第6話 お友だち(仮)との予行練習

「あれお嬢サマ? ……もしかして待ってた?」


 待ち合わせの十分前に集合場所へとやって来た彼は、驚いたように純蓮を見やる。そんな彼に対して、純蓮はぶんぶんと首を横に振った。


「いえ! わたくしも今ちょうど到着したところですわ!」


 激しく否定する純蓮に疑問を抱きつつ、アルマはそれじゃあいいか、と軽く笑った。


 今のはかなりお友達同士の会話らしかったのでは、という思考をめぐらせながら、純蓮はアルマに視線を移す。彼が着ているのは、オーバーサイズのスタジャンと黒いズボン。そしてゴツゴツとした大きめのスニーカーだった。喫茶店の制服ではなく若者らしいストリートファッションに身を包んだ彼は、なんだか少し幼く見える。


「そんじゃ、とりあえずどっか行こうぜ。お嬢サマはどっか行きたいとかある?」

「……行きたいところ。いえ、その……。思いつきませんわ」


 申し訳ありません、と肩を落とした純蓮に対し、アルマはにかりと笑顔を向ける。


「まぁまぁ心配すんなって! 俺がとっておきのプラン考えてきたからさ!」


 満面の笑み、を絵にかいたような彼の表情に、純蓮はおもわず呆気に取られてしまう。


 ぽかんとする純蓮の様子も気にせずに、早く行こうぜ、と彼はそんな純蓮の手をとったのだ。


 ◇◇◇

  

「……あの、アルマさん。わたくしたちは一体……、どこへ向かっているのでしょうか?」


 電車に揺られること十数分。隣に座るアルマのことを見上げつつ、純蓮はおそるおそるとそう切り出した。


「んー、……まぁ着けばわかるって」


 心ここに在らずといった様子で彼は答える。先程までの浮かれていた彼を知っているからこそ、その変わりようがいまは空恐ろしい。

 

 ――アルマさんはこんな風でも立派な殺し屋さんですもの。もしも闇カジノですとか、違法な闘技場ですとかのような怖い場所に連れていかれてしまったらどうしましょう!?
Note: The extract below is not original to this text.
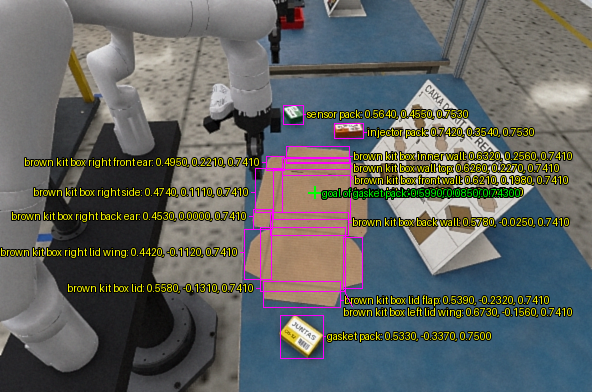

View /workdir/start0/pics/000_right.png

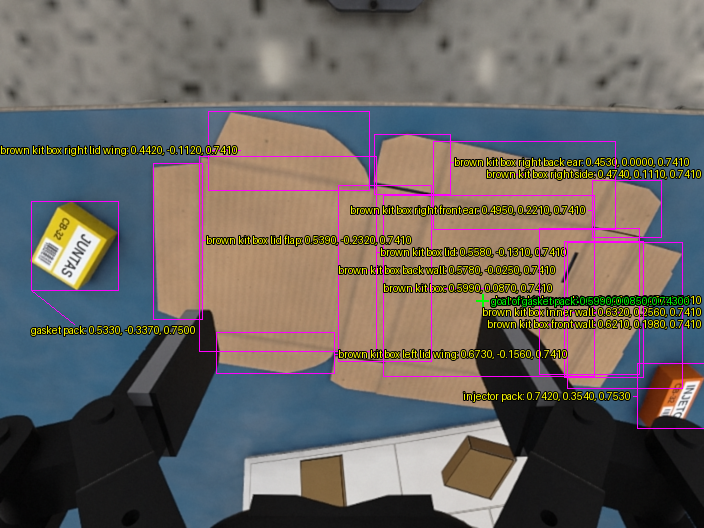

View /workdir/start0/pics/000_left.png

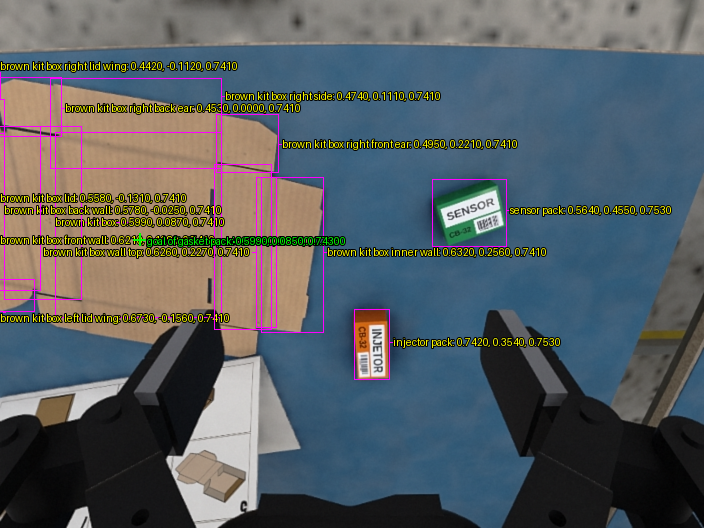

 あわあわと慌てる純蓮の心中など知らぬまま、アルマは駅名を見て、あ、と声を上げる。


「ほらお嬢サマ! 次の駅で降りるぞ」

「ぴゃ……! わ、わたくしさすがに命を賭けごとの場に出すのはよくないと思いますわ……!」

「はぁ? なに言ってんだよ。ほら早く降りんぞ」


 純蓮のとんちんかんな返答に困惑しながら、アルマは純蓮に声をかける。すぐに立ち上がったアルマに続きつつ、急いで二人は電車から降りたのだった。


「……こ、ここがアルマさんのおっしゃっていたとっておき、ですの?」


 ぽかんと口をあけながら、純蓮は目の前で開いた門を見上げた。目に映るのはカラフルな装飾と、楽しそうに笑う家族連れの姿。

 しかも隣に立ったアルマはどうだ、とでも言うように自慢げな表情を見せている。


「おう! どうだお嬢サマ! こんなとこで遊びまくれば、もう楽しくて死にたくなんかならねーだろ!」


 そう言った彼の後ろに広がるのは、都内屈指のテーマパークだ。敷地こそそこまで広くは無いが、昔ながらの王道アトラクションから最新技術を駆使した最新アトラクションまで様々なアトラクションが並ぶこのテーマパークは、休日のお出かけスポットとして、子供から大人まで幅広く愛されている。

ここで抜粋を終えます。